As Nico Rosberg put it after winning the Formula 1 World Championship a couple of weeks ago: “I put everything into it. Had a mental trainer and made massive progress as a result. Mental training is difficult. It is on and on.”

Just like conditioning your body, conditioning your mind is about repeating the same “exercise” until you get stronger. Your specific ritual might differ, but the basic keys to conditioning your mind remain the same.

Follow These 3 Keys To Condition Your Mind

When I start working with a client, I walk them through my System for a Limitless Mind. The system is a bit too broad to detail in full here, but part of it is mental conditioning.

Here’s the three-step process for conditioning your mind that I walk every client through:

Step 1: Figure Out What’s On In Your Brain

No matter what weakness your mental conditioning is addressing, you need to understand the mechanisms behind it.

In my article on overcoming anxiety, I broke down the two foundations of anxiety: Fear and overwhelm. The two work in a postitive feedback loop:

  1. Life begins to stack up and overwhelm you.
  1. You become afraid that you can’t handle everything.
  1. Your fear increases your feeling of overwhelm, which in turn, increases your fear.

Until you break it down to really understand the mechanisms behind your weakness, you won’t be able to pick the right tool to address it.

Step 2: Find The Tool To Fix Your Weakness

In the case of anxiety, the tool I recommend is The House of Flow. The condensed version looks something like this:

  1. Stop thinking about everything besides the task at hand.
  1. Visualize the task going perfectly.
  1. Ask yourself how that visualization feels.
  1. Relax your body, and absorb yourself fully in the work.

The House of Flow is a tool you can use to control your body-mind and enter a flow state whenever you’d like. It’s one of many tools I developed and tested on myself for years before unleashing it on my clients.

When I wrote about anxiety, a lot of commenters wrote something along the lines of, “he just doesn’t get how hard it is for me.” Wrong. I know how awful these patterns are from the inside-out, and as long as you’re whining about how bad they are, you’re failing to practice the tools that will help you overcome them..

Your tool will change depending on what you want to condition, but in general, it will be a routine you can repeat to take control of your body-mind and shift yourself in the right direction.

Step 3: Put Your Tool Into Practice Every Day

Conditioning only works if you do it constantly. If you run 10 miles today, then wait six months to run another 10, you’ll have conditioned yourself less than someone who jogs a half mile every day.

Analyze your daily routine and figure out when it makes the most sense to practice your ritual. If you’re conditioning yourself against anxiety, figure out the moments in your day when you’re most anxious.

Consistency is everything here. The mind is a muscle, and like your biceps, quads, pecs, and every other muscle, it needs constant stimulation to get stronger.

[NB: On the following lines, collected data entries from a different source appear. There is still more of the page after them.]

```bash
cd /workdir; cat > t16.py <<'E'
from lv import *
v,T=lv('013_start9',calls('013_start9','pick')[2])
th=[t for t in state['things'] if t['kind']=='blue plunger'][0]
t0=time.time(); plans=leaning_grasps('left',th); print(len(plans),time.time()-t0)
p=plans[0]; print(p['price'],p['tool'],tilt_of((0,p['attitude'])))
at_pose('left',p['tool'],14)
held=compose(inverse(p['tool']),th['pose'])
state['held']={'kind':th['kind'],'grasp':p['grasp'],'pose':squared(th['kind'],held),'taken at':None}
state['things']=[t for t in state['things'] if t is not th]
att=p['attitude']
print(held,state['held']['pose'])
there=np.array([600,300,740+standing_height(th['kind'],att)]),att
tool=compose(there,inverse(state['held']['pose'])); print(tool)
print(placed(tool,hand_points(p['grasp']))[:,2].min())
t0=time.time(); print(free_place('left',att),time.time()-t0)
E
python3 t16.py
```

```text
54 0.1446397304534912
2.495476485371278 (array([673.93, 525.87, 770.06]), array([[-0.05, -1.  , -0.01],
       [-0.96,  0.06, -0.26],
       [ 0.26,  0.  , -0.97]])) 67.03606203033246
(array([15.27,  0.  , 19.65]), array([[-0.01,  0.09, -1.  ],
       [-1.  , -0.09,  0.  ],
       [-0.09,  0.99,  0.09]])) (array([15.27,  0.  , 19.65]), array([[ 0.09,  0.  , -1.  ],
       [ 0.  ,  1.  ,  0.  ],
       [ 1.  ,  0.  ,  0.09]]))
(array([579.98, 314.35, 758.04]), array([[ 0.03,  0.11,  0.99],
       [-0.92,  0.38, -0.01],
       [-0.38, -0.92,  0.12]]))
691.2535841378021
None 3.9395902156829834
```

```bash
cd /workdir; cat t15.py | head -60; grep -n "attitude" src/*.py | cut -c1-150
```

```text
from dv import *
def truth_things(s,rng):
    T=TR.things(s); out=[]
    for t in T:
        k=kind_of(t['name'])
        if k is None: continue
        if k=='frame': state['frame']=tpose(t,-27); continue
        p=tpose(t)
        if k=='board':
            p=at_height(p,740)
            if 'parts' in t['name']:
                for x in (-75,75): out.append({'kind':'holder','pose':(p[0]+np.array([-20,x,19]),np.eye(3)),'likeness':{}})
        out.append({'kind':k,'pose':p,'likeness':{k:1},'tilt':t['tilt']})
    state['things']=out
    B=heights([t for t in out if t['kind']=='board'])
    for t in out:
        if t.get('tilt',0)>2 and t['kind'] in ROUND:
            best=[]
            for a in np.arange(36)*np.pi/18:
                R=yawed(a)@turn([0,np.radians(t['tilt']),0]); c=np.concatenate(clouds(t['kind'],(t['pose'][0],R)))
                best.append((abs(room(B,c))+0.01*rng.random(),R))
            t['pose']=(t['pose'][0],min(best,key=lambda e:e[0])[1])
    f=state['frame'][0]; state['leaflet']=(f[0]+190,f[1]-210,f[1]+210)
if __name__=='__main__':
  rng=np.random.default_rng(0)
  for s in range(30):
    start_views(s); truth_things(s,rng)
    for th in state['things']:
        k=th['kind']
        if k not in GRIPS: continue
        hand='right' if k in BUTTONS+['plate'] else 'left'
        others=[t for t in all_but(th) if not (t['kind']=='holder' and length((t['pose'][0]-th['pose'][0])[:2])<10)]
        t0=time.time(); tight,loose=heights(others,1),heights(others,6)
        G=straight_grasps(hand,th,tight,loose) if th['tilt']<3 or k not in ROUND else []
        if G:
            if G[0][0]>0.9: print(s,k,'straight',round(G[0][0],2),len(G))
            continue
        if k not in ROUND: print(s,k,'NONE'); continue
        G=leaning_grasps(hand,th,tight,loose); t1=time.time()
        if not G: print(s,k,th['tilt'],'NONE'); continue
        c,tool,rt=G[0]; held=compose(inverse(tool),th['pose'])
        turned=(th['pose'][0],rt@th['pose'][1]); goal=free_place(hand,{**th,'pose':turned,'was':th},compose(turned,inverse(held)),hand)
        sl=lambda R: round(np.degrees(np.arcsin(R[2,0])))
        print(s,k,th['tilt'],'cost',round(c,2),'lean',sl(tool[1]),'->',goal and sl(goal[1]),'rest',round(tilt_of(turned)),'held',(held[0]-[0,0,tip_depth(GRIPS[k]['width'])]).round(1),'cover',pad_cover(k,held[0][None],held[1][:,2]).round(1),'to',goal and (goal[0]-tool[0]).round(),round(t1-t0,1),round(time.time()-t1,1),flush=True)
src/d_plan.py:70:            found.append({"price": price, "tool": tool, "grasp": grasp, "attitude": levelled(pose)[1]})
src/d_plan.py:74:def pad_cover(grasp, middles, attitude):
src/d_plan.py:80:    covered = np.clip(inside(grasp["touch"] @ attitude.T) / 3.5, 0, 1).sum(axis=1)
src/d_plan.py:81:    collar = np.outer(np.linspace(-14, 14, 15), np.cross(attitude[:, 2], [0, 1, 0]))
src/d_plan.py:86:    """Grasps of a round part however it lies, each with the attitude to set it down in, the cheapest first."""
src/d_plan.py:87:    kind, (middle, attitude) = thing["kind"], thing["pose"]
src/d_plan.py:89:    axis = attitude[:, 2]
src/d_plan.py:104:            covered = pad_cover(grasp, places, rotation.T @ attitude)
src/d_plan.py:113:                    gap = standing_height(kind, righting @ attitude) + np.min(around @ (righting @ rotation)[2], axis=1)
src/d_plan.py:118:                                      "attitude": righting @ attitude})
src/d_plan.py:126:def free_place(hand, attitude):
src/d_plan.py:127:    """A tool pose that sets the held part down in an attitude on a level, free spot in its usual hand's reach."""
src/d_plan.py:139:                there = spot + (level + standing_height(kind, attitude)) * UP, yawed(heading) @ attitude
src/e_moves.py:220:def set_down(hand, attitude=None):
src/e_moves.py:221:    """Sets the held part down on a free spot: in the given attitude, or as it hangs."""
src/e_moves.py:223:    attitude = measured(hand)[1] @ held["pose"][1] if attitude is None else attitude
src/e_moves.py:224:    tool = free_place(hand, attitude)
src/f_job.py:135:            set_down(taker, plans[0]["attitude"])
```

What Many People Get Wrong About “Discipline”

Everyone knows discipline is critical, but most people have terrible misconceptions about what discipline actually is.

If you’re visualizing a Rocky montage where you punish your body and mind, getting by only through sheer willpower, you’re setting yourself up for failure. If you want to see what I’m talking about, stop by a gym this January.

You’ll see dozens of people who have spent every day that week in the gym. They made a New Year’s resolution to get in shape, and they’re channelling their inner Sylvester Stallone.

Two weeks later they’ll all be gone.

It’s not because they’re weak, it’s because they’re relying on motivation to get them to the gym every day.

Motivation doesn’t get results. Discipline does.

Starting new habits is not easy, yet even the smallest action repeated regularly will allow you to reap huge rewards. And with a little consistency, you’ll soon find yourself entering a new positive feedback loop, one where discipline leads to the conditioning of your mind, which in turn strengthens your discipline.

Over time, this will leave you feeling better and better and better.

And who doesn’t want to practice things that feel amazing?